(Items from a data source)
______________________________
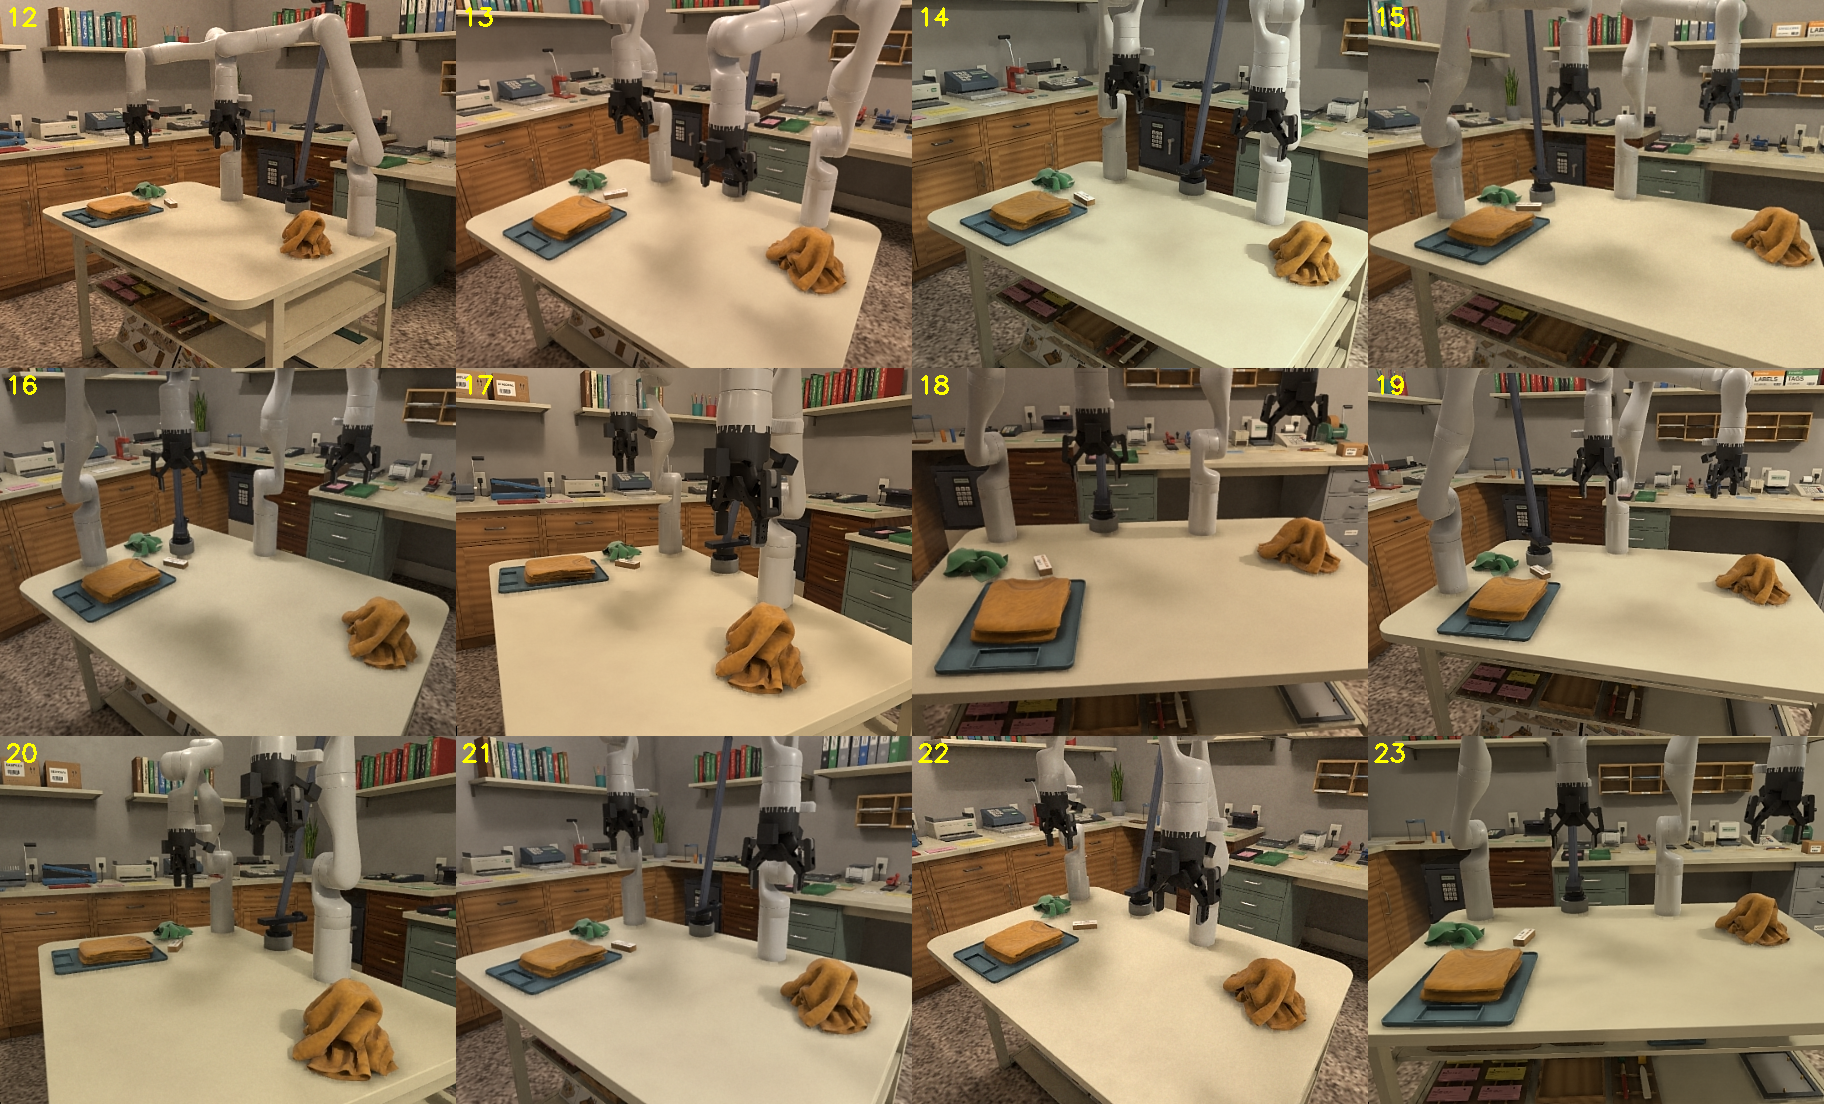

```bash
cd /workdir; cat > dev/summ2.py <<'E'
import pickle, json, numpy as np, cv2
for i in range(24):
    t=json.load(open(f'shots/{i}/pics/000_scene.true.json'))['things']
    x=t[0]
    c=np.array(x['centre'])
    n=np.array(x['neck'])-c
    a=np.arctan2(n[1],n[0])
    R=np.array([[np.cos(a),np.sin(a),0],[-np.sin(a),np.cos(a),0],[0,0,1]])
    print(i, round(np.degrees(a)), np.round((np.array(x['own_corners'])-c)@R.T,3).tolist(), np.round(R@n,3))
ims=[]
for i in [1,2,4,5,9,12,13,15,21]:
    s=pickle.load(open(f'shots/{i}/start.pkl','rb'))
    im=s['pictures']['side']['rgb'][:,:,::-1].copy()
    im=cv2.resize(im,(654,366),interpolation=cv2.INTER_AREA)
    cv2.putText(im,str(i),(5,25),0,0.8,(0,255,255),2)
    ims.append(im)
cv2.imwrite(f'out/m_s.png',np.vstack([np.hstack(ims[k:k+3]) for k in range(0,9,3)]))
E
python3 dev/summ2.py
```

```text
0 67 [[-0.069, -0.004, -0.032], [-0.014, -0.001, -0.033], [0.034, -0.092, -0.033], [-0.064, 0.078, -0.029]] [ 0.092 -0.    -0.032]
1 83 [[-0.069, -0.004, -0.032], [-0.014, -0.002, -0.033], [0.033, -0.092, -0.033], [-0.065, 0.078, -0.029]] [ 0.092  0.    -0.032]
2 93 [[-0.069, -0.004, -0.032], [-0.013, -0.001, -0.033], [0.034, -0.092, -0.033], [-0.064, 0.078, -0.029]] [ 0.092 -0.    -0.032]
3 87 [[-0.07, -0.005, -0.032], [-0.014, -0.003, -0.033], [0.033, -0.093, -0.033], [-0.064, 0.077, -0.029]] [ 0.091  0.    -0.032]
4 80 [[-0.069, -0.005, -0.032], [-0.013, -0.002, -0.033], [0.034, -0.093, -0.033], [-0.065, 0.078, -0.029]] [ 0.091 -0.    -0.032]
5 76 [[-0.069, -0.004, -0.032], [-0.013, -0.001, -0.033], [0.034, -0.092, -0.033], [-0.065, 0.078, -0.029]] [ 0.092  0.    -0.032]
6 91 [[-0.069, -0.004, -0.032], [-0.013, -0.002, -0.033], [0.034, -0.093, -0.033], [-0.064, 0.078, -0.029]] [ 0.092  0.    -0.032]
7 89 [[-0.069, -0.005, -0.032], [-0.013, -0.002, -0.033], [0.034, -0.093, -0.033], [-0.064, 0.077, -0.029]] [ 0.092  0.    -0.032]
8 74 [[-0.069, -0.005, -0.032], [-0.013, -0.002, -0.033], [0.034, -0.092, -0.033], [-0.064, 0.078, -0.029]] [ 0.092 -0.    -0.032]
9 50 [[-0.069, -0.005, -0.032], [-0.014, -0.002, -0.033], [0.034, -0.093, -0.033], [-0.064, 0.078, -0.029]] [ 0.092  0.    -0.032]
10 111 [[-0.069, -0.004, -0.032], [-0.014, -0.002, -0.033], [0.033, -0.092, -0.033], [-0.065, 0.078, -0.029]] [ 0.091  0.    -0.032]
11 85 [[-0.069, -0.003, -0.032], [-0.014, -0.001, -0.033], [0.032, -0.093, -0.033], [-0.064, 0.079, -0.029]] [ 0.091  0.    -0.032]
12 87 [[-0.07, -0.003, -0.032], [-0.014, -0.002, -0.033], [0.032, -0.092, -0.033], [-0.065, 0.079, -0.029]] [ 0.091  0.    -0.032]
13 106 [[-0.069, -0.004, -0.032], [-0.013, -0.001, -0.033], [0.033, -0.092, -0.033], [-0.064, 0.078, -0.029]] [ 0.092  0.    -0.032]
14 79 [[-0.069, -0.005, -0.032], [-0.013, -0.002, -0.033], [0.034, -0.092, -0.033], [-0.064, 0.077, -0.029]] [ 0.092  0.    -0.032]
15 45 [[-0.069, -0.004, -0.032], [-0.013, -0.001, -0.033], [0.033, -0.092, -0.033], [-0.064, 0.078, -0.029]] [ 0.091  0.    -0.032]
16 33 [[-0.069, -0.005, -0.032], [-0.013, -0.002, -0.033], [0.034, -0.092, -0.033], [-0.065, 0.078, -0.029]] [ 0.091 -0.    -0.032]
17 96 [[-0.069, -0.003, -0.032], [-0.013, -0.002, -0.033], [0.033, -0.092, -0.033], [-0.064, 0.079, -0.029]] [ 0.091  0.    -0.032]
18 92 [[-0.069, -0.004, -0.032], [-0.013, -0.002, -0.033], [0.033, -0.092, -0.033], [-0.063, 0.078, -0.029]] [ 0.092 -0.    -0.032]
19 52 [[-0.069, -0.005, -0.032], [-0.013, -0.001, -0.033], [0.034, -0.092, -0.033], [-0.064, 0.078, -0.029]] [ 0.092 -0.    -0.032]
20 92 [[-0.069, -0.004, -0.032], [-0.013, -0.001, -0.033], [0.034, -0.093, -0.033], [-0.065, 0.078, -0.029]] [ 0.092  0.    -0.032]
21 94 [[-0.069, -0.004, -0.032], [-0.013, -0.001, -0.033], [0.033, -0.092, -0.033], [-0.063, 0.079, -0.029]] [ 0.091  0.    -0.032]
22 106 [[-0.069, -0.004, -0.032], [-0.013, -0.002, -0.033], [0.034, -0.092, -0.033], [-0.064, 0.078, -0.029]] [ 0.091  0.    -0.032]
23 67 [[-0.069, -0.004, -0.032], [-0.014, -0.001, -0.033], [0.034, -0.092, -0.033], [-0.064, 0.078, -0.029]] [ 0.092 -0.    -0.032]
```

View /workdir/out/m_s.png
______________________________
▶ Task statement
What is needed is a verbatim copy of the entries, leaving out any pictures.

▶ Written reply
```bash
cd /workdir; cat > dev/summ2.py <<'E'
import pickle, json, numpy as np, cv2
for i in range(24):
    t=json.load(open(f'shots/{i}/pics/000_scene.true.json'))['things']
    x=t[0]
    c=np.array(x['centre'])
    n=np.array(x['neck'])-c
    a=np.arctan2(n[1],n[0])
    R=np.array([[np.cos(a),np.sin(a),0],[-np.sin(a),np.cos(a),0],[0,0,1]])
    print(i, round(np.degrees(a)), np.round((np.array(x['own_corners'])-c)@R.T,3).tolist(), np.round(R@n,3))
ims=[]
for i in [1,2,4,5,9,12,13,15,21]:
    s=pickle.load(open(f'shots/{i}/start.pkl','rb'))
    im=s['pictures']['side']['rgb'][:,:,::-1].copy()
    im=cv2.resize(im,(654,366),interpolation=cv2.INTER_AREA)
    cv2.putText(im,str(i),(5,25),0,0.8,(0,255,255),2)
    ims.append(im)
cv2.imwrite(f'out/m_s.png',np.vstack([np.hstack(ims[k:k+3]) for k in range(0,9,3)]))
E
python3 dev/summ2.py
```

```text
0 67 [[-0.069, -0.004, -0.032], [-0.014, -0.001, -0.033], [0.034, -0.092, -0.033], [-0.064, 0.078, -0.029]] [ 0.092 -0.    -0.032]
1 83 [[-0.069, -0.004, -0.032], [-0.014, -0.002, -0.033], [0.033, -0.092, -0.033], [-0.065, 0.078, -0.029]] [ 0.092  0.    -0.032]
2 93 [[-0.069, -0.004, -0.032], [-0.013, -0.001, -0.033], [0.034, -0.092, -0.033], [-0.064, 0.078, -0.029]] [ 0.092 -0.    -0.032]
3 87 [[-0.07, -0.005, -0.032], [-0.014, -0.003, -0.033], [0.033, -0.093, -0.033], [-0.064, 0.077, -0.029]] [ 0.091  0.    -0.032]
4 80 [[-0.069, -0.005, -0.032], [-0.013, -0.002, -0.033], [0.034, -0.093, -0.033], [-0.065, 0.078, -0.029]] [ 0.091 -0.    -0.032]
5 76 [[-0.069, -0.004, -0.032], [-0.013, -0.001, -0.033], [0.034, -0.092, -0.033], [-0.065, 0.078, -0.029]] [ 0.092  0.    -0.032]
6 91 [[-0.069, -0.004, -0.032], [-0.013, -0.002, -0.033], [0.034, -0.093, -0.033], [-0.064, 0.078, -0.029]] [ 0.092  0.    -0.032]
7 89 [[-0.069, -0.005, -0.032], [-0.013, -0.002, -0.033], [0.034, -0.093, -0.033], [-0.064, 0.077, -0.029]] [ 0.092  0.    -0.032]
8 74 [[-0.069, -0.005, -0.032], [-0.013, -0.002, -0.033], [0.034, -0.092, -0.033], [-0.064, 0.078, -0.029]] [ 0.092 -0.    -0.032]
9 50 [[-0.069, -0.005, -0.032], [-0.014, -0.002, -0.033], [0.034, -0.093, -0.033], [-0.064, 0.078, -0.029]] [ 0.092  0.    -0.032]
10 111 [[-0.069, -0.004, -0.032], [-0.014, -0.002, -0.033], [0.033, -0.092, -0.033], [-0.065, 0.078, -0.029]] [ 0.091  0.    -0.032]
11 85 [[-0.069, -0.003, -0.032], [-0.014, -0.001, -0.033], [0.032, -0.093, -0.033], [-0.064, 0.079, -0.029]] [ 0.091  0.    -0.032]
12 87 [[-0.07, -0.003, -0.032], [-0.014, -0.002, -0.033], [0.032, -0.092, -0.033], [-0.065, 0.079, -0.029]] [ 0.091  0.    -0.032]
13 106 [[-0.069, -0.004, -0.032], [-0.013, -0.001, -0.033], [0.033, -0.092, -0.033], [-0.064, 0.078, -0.029]] [ 0.092  0.    -0.032]
14 79 [[-0.069, -0.005, -0.032], [-0.013, -0.002, -0.033], [0.034, -0.092, -0.033], [-0.064, 0.077, -0.029]] [ 0.092  0.    -0.032]
15 45 [[-0.069, -0.004, -0.032], [-0.013, -0.001, -0.033], [0.033, -0.092, -0.033], [-0.064, 0.078, -0.029]] [ 0.091  0.    -0.032]
16 33 [[-0.069, -0.005, -0.032], [-0.013, -0.002, -0.033], [0.034, -0.092, -0.033], [-0.065, 0.078, -0.029]] [ 0.091 -0.    -0.032]
17 96 [[-0.069, -0.003, -0.032], [-0.013, -0.002, -0.033], [0.033, -0.092, -0.033], [-0.064, 0.079, -0.029]] [ 0.091  0.    -0.032]
18 92 [[-0.069, -0.004, -0.032], [-0.013, -0.002, -0.033], [0.033, -0.092, -0.033], [-0.063, 0.078, -0.029]] [ 0.092 -0.    -0.032]
19 52 [[-0.069, -0.005, -0.032], [-0.013, -0.001, -0.033], [0.034, -0.092, -0.033], [-0.064, 0.078, -0.029]] [ 0.092 -0.    -0.032]
20 92 [[-0.069, -0.004, -0.032], [-0.013, -0.001, -0.033], [0.034, -0.093, -0.033], [-0.065, 0.078, -0.029]] [ 0.092  0.    -0.032]
21 94 [[-0.069, -0.004, -0.032], [-0.013, -0.001, -0.033], [0.033, -0.092, -0.033], [-0.063, 0.079, -0.029]] [ 0.091  0.    -0.032]
22 106 [[-0.069, -0.004, -0.032], [-0.013, -0.002, -0.033], [0.034, -0.092, -0.033], [-0.064, 0.078, -0.029]] [ 0.091  0.    -0.032]
23 67 [[-0.069, -0.004, -0.032], [-0.014, -0.001, -0.033], [0.034, -0.092, -0.033], [-0.064, 0.078, -0.029]] [ 0.092 -0.    -0.032]
```

View /workdir/out/m_s.png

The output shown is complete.